After the death of a star of architecture – Frank Gehry – another star, in photography, has just passed away on December 6. Martin Parr died aged 73 at his home in Bristol from cancer. An essential figure on the international scene, he will have had a lasting impact on contemporary society, making the ordinary a powerful photographic visual material.
Born in 1952 in the United Kingdom, Martin Parr trained in photography in the early 1970s, before settling in rural communities in the north of England where he documented daily life. He established himself very early as an attentive observer of British society, attached to popular practices, working class leisure activities and the middle class culture which was transforming during the Thatcher era.
In the 1980s, his work focused on the country’s social changes, between deindustrialization, new forms of consumption and the emergence of mass tourism. Settling in Bristol at the end of that decade, he built a work base there which would remain his home base until his death.
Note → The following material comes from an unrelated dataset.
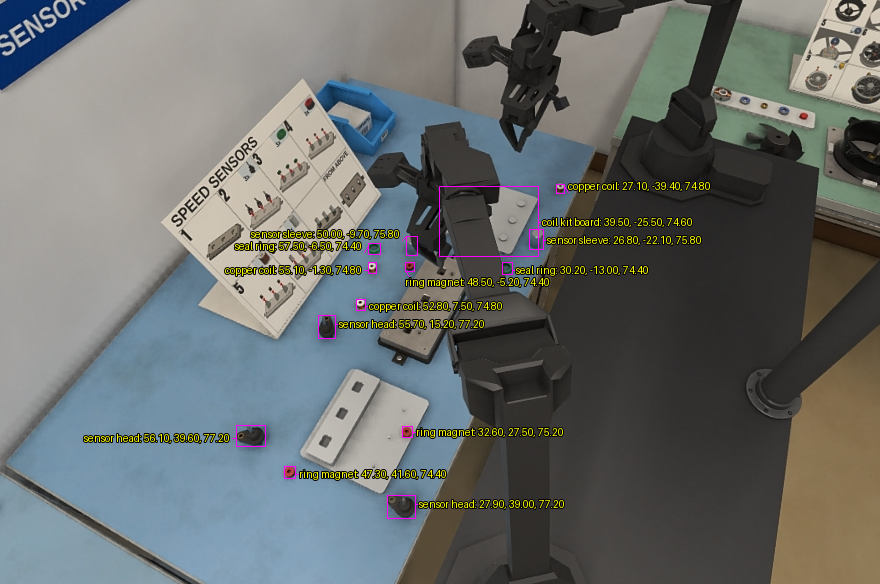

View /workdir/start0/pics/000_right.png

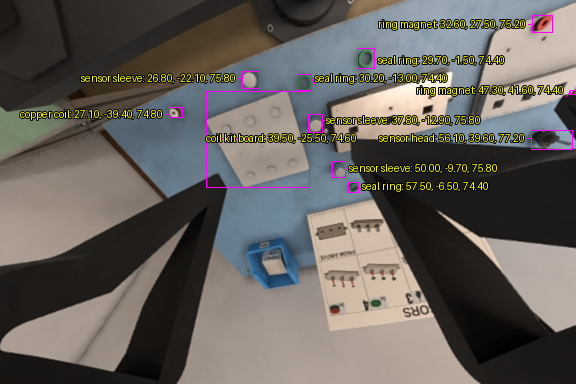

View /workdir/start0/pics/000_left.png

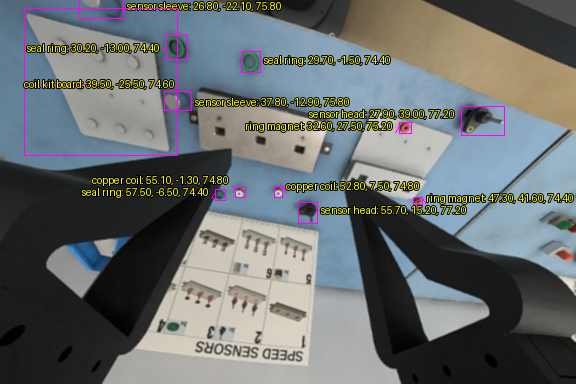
Martin Parr’s work is organized into large series that have become references for professionals: from rural communities to popular British seaside resorts, to the flows of globalized tourism. Sets like The Last Resort, The Cost of Living, Small World Or Common Sense have redefined the scope of social documentary through the use of color and a frontal approach to everyday life.
His images, immediately recognizable, are characterized by deliberately saturated colors, tight framing and confident use of flash, including in daylight. This aesthetic, often imitated, allows him to reveal the triviality of ordinary gestures, consumerist excesses and the kitsch of leisure activities, without ever renouncing a form of empathy and humor for his subjects.
A member of Magnum Photos since 1994, Martin Parr became its president between 2013 and 2017, helping to guide its editorial line and ordering policy. As such, he plays a determining role in the institutional recognition of documentary photography that is at once critical, playful and anchored in reality.
His work is the subject of dozens of monographs and exhibitions around the world, consolidating his status as an author as well as a photojournalist. In 2014, he created the Martin Parr Foundation in Bristol, a structure dedicated to the conservation of his archives and the support of British documentary photography, which in just a few years has become a place of reference for curators, researchers and publishers.
For image professionals, Martin Parr will remain one of the great inventors of a visual language in color, at the crossroads of satire and anthropological study. His work on social class, consumer behavior and mass leisure has provided a valuable reading framework for several generations of photographers, curators and critics.
Beyond his style, he has helped to move the boundaries between author photography, editorial commission and institutional production, simultaneously assuming the roles of photographer, editor, curator and book collector. This versatility makes him a reference figure for professionals wishing to combine artistic practice, circulation of images and reflection on the uses of the medium.
His death, announced by his foundation and by Magnum Photos, comes after several years of fighting against illness, a period during which he continued to photograph, exhibit and transmit, despite fatigue and physical constraints. He leaves behind his wife Susie, his daughter Ellen, as well as a vast network of collaborators.